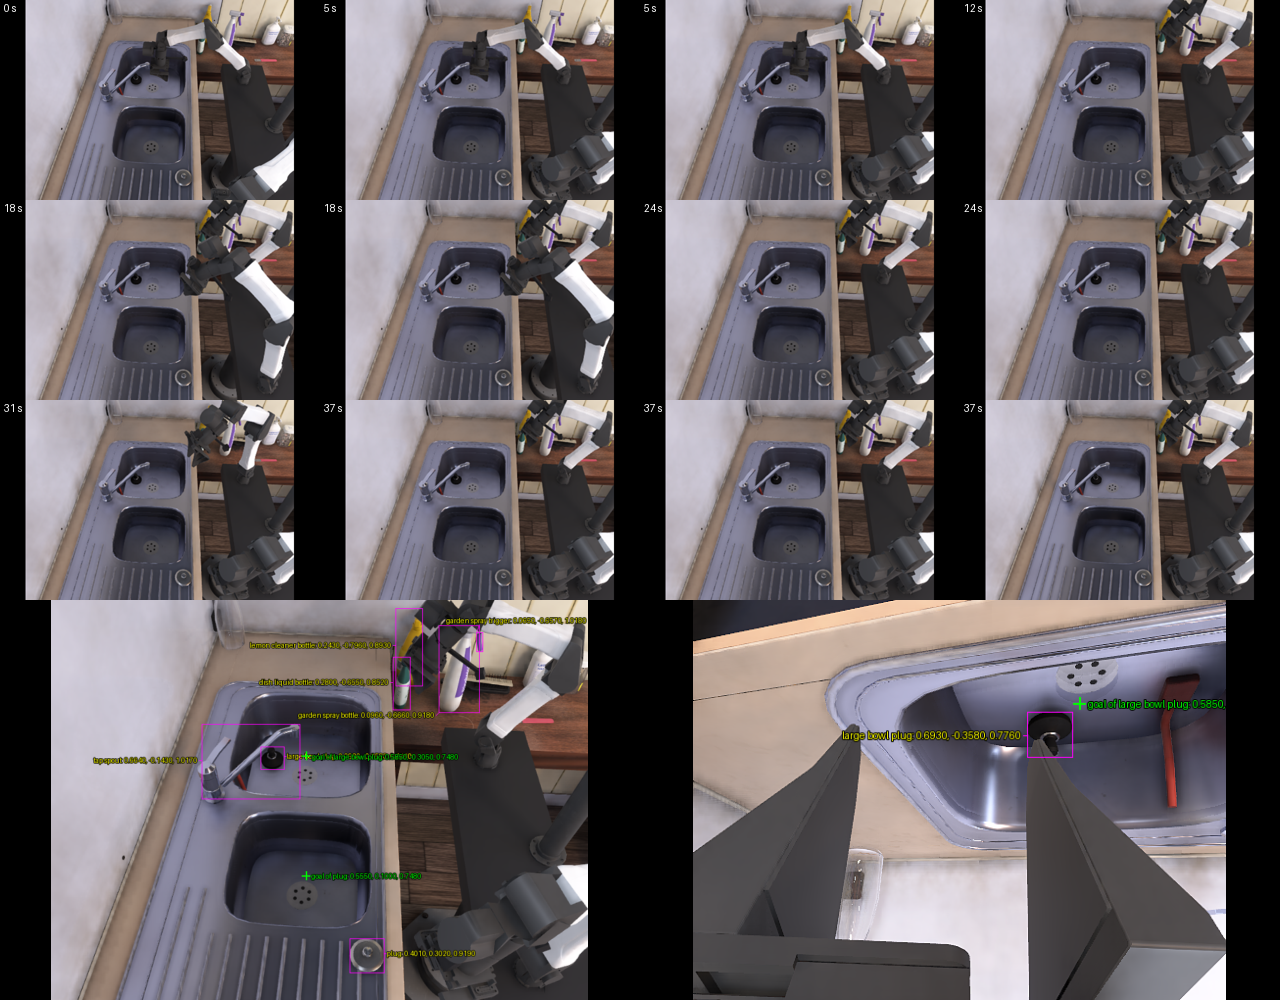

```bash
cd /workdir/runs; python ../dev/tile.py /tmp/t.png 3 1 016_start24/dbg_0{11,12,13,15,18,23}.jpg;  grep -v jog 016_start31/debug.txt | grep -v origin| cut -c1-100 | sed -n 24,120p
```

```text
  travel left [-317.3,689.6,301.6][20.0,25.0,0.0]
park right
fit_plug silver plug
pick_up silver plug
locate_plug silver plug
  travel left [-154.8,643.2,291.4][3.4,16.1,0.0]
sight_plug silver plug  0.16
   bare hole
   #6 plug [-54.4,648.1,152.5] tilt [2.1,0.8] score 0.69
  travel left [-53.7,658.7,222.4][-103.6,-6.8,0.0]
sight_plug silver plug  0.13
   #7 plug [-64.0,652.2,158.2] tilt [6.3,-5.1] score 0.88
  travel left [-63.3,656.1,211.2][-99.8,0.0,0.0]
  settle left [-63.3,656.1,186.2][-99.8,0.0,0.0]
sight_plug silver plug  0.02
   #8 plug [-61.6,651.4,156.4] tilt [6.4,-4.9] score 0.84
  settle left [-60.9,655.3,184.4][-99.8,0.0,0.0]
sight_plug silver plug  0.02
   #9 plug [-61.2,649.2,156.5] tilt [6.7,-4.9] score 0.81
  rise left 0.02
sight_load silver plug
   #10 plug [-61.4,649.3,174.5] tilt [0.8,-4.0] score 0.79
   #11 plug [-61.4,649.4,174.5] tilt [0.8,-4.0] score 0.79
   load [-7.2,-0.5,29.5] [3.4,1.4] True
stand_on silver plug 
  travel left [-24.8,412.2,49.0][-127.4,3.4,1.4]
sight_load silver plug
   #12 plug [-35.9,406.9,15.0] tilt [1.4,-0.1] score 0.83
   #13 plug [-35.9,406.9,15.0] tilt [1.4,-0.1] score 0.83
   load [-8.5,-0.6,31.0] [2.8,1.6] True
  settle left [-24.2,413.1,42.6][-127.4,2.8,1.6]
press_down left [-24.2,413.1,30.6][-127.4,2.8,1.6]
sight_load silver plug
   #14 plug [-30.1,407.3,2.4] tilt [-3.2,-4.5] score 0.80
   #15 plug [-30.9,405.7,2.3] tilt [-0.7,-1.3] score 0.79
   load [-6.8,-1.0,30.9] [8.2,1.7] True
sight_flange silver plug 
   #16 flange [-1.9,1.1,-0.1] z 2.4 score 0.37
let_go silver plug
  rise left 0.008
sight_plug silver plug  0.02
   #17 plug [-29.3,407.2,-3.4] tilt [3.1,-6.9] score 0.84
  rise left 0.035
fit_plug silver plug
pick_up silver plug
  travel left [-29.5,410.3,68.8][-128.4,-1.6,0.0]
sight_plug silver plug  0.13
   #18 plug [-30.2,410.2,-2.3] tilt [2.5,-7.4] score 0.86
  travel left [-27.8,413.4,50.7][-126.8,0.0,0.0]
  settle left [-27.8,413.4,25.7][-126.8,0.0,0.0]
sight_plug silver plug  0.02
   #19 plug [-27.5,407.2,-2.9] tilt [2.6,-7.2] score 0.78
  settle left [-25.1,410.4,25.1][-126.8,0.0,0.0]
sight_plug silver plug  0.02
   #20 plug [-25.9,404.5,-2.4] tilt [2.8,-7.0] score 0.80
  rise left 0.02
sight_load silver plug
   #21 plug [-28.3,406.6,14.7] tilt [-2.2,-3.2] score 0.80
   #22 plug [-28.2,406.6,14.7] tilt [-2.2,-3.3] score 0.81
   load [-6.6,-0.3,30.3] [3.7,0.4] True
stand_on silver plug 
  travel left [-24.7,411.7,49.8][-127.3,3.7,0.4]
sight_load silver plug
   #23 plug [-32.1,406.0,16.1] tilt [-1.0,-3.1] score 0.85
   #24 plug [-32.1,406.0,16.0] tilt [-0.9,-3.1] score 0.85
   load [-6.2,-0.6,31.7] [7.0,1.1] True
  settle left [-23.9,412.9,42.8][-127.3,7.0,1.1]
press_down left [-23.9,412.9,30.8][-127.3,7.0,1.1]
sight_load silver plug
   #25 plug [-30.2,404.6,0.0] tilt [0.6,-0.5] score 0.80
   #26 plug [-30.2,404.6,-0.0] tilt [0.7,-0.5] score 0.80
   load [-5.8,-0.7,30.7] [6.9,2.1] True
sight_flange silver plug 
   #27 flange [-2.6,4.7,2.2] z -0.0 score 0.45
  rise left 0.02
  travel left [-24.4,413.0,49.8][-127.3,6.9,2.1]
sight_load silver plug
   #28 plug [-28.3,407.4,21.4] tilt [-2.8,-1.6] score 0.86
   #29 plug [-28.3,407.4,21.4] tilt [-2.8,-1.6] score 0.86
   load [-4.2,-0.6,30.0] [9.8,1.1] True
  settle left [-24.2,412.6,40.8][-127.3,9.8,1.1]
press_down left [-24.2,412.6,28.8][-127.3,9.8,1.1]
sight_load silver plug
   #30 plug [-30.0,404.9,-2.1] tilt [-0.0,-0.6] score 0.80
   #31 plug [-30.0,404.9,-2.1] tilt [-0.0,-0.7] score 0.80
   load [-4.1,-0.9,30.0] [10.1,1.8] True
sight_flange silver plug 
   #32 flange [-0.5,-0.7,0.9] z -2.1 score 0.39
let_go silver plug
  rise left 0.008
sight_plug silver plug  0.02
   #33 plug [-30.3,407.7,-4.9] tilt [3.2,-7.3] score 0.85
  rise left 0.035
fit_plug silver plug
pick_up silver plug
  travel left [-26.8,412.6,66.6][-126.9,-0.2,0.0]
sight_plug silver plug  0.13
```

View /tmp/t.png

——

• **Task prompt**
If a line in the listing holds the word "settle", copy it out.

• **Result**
  settle left [-63.3,656.1,186.2][-99.8,0.0,0.0]
  settle left [-60.9,655.3,184.4][-99.8,0.0,0.0]
  settle left [-24.2,413.1,42.6][-127.4,2.8,1.6]
  settle left [-27.8,413.4,25.7][-126.8,0.0,0.0]
  settle left [-25.1,410.4,25.1][-126.8,0.0,0.0]
  settle left [-23.9,412.9,42.8][-127.3,7.0,1.1]
  settle left [-24.2,412.6,40.8][-127.3,9.8,1.1]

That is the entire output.